L’Aquila. “Quando si dovrà decidere su questo processo, io so che non dormirò e questo in verità già mi accade spesso, all’indomani dei processi sui crolli”. Lo ha detto stamane il giudice Giuseppe Grieco, nell’aula d’udienza all’Aquila in cui era in corso il processo sul crollo del Convitto nazionale in cui morirono tre minorenni: Luigi Cellini, 15 anni, di Trasacco e due stranieri Ondreiy Nouzovsky, 17 anni, e Marta Zelena. Sotto accusa, per omicidio colposo e lesioni, il preside del Convitto, Livio Bearzi, e il dirigente provinciale, Vincenzo Mazzotta, imputati per omicidio colposo e lesioni colpose.
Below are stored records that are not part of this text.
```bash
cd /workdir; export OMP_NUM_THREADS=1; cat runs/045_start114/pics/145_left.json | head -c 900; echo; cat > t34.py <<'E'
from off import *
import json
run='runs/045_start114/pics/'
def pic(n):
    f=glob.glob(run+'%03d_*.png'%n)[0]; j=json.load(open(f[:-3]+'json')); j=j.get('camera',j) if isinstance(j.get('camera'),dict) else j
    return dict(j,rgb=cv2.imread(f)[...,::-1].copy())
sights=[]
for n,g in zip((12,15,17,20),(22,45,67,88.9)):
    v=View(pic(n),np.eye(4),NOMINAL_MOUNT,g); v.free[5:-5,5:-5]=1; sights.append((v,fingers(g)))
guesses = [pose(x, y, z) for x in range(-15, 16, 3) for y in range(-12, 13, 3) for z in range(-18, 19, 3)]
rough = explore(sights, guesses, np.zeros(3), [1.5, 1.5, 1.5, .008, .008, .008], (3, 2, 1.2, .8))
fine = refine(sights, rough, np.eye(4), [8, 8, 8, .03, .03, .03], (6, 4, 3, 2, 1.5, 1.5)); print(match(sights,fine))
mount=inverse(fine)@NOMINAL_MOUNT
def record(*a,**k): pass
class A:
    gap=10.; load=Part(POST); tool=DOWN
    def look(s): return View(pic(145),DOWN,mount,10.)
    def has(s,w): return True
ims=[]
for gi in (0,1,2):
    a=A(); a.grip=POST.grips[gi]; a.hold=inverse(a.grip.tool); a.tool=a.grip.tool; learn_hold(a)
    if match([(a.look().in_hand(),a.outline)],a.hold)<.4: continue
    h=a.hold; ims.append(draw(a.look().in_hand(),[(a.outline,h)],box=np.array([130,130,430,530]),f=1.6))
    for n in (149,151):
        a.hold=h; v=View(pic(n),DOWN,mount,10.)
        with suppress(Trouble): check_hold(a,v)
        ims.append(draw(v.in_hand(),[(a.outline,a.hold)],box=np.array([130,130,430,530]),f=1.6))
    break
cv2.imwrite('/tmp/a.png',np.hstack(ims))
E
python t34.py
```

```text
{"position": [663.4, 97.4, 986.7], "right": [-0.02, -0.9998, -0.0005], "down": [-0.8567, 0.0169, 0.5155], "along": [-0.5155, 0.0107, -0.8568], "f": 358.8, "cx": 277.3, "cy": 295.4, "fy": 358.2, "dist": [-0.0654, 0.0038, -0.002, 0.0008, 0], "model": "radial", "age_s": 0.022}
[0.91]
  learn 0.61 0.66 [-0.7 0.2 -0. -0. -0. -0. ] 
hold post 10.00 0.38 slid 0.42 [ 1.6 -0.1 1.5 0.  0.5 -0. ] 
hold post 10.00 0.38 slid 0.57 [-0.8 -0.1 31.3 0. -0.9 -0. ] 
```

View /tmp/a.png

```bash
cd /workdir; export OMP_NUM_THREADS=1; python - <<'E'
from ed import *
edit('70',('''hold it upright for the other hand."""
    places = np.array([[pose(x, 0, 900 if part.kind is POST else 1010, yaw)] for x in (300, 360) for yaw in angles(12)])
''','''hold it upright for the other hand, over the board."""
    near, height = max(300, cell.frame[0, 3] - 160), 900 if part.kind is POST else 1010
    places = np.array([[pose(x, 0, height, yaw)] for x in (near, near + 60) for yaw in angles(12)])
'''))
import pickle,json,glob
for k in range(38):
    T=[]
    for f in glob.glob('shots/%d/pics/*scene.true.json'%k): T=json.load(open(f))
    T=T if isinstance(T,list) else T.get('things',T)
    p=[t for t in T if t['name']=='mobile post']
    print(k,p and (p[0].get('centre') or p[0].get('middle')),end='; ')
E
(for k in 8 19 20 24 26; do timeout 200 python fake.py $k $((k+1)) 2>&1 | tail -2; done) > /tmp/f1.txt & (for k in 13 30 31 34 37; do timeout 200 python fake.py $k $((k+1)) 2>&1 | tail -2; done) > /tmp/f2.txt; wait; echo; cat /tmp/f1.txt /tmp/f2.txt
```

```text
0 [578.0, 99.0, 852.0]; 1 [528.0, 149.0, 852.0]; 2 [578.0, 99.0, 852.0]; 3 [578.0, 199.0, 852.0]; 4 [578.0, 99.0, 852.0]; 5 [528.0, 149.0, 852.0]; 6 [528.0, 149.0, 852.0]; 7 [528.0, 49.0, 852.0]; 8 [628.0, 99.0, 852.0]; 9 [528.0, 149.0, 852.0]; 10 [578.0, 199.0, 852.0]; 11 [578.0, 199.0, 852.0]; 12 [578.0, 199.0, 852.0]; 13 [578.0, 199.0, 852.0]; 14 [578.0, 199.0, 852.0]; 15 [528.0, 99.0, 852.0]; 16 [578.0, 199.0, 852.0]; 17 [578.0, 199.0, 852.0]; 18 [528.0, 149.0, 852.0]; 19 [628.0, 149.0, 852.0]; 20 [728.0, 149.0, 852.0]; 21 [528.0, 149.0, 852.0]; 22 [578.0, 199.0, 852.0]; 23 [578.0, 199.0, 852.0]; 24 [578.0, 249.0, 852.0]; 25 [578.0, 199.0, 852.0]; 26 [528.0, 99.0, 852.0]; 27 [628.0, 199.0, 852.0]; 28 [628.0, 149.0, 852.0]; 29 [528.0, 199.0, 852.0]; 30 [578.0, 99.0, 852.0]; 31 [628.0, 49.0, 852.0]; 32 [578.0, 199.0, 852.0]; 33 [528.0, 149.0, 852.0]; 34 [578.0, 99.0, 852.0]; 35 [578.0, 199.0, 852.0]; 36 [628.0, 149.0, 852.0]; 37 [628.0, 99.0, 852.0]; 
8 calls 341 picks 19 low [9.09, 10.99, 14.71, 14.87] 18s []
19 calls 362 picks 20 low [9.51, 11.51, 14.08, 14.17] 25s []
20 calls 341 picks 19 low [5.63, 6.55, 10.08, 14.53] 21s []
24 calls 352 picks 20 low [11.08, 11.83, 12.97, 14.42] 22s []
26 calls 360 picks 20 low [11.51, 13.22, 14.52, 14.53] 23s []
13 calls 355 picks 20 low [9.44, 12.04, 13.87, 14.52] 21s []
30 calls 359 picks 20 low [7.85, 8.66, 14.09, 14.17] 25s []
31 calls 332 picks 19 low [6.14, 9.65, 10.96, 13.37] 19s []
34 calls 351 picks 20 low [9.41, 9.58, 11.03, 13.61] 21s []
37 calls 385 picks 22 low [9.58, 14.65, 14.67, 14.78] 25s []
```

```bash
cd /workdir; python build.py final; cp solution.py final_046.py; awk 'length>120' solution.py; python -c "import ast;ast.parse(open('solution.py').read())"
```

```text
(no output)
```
Ad indurre il magistrato a fare l’inaspettata esternazione, l’aver constato “l’impreparazione” di due testi che, chiamati dalla difesa, nei passaggi più importanti della loro testimonianza hanno tentennato nelle risposte, accompagnate dai diversi “non ricordo” e dai “è passato molto tempo”.
Si trattava di due geometri dell’Aquila che per conto della “Collabora Engineering” avevano partecipato nel 2004 alla redazione delle schede sulla vulnerabilità sismica dell’edificio oggetto del dibattimento. L’ammissione da parte dei due testi di non essere riusciti a reperire le carte da loro stessi redatte, ha mandato su tutte le furie il giudice: “Voi avete un obbligo morale, non si può essere incerti – ha evidenziato il giudice del Tribunale ai due testi – lo dovete a me perché io dovrò prendere una decisione importante e questo mi porterà a non dormire il giorno in cui dovrò decidere. E’ anche una forma di rispetto per le vittime di questo crollo, ci vuole serietà, un testimone tecnico non può avere indecisioni. Dovevate essere come orologi svizzeri, come fulmini, ci sono morti che attendono giustizia, lo capite?”.
Uno dei due testi per queste ragioni è stato invitato a presentarsi alla prossima udienza del processo.